The Campbell Foundation said it awarded Abdel-Mohsen the funding to better understand gut leakiness, COVID-19, and HIV.

“So far, there is no data indicating that people living with HIV/AIDS are more susceptible to COVID-19 infection. However, the pre-existing state of ‘gut leakiness’ and chronic inflammation in this population raises the question of whether they may be more prone to Long COVID,” Abdel-Mohsen said.

Long COVID refers to the ongoing symptoms experienced by those who have had COVID-19. The symptoms include shortness of breath, fatigue, cough, headache, joint pain, sleep problems, dizziness, mood changes, and a variety of others.

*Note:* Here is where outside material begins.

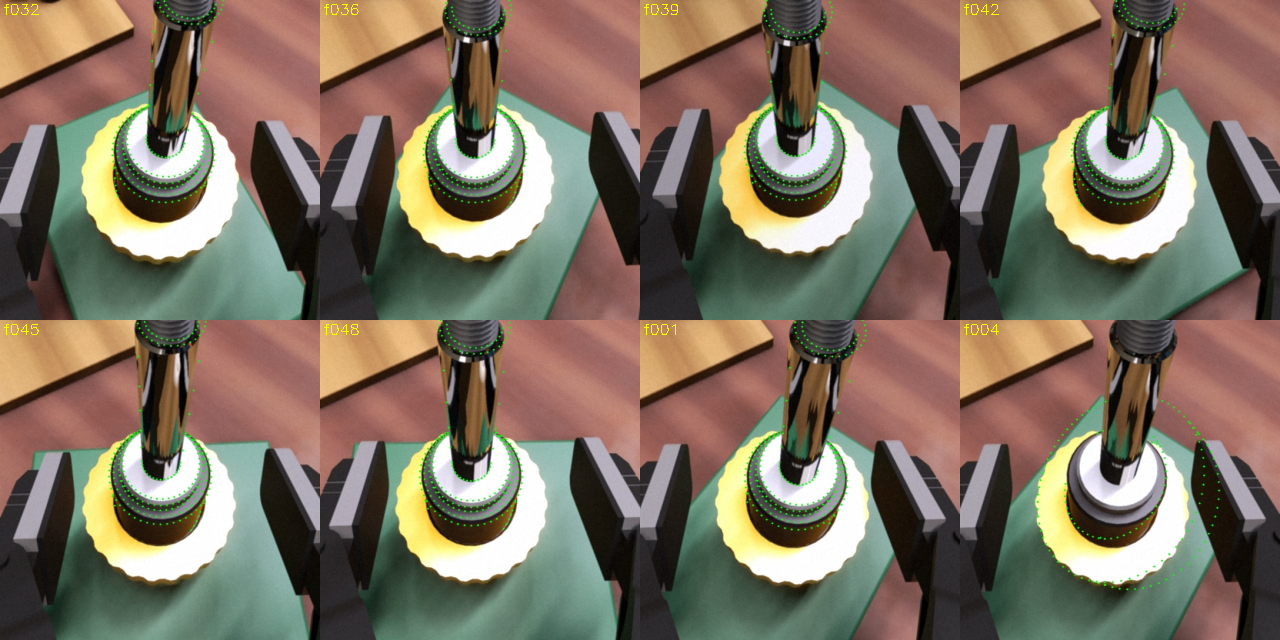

“Many members of our Peer Review Board were intrigued by Dr. Abdel-Mohsen’s hypothesis calling it ‘novel’ and ‘unique’,” The Campbell Foundation’s executive director Ken Rapkin said. “Our foundation’s mission has always been to provide seed funding to alternative, non-traditional avenues of research that have direct clinical impact/relevancy to the HIV care/research community. This study dovetails precisely with our stated mission.”

Researchers at the World Health Organization found that the risk of developing severe or deadly COVID-19 was 30 percent higher in people living with HIV than those who do not. The report noted that some underlying conditions, like diabetes or high blood pressure, are common in people living with HIV. For those over 65, those conditions increased the severity of COVID-19.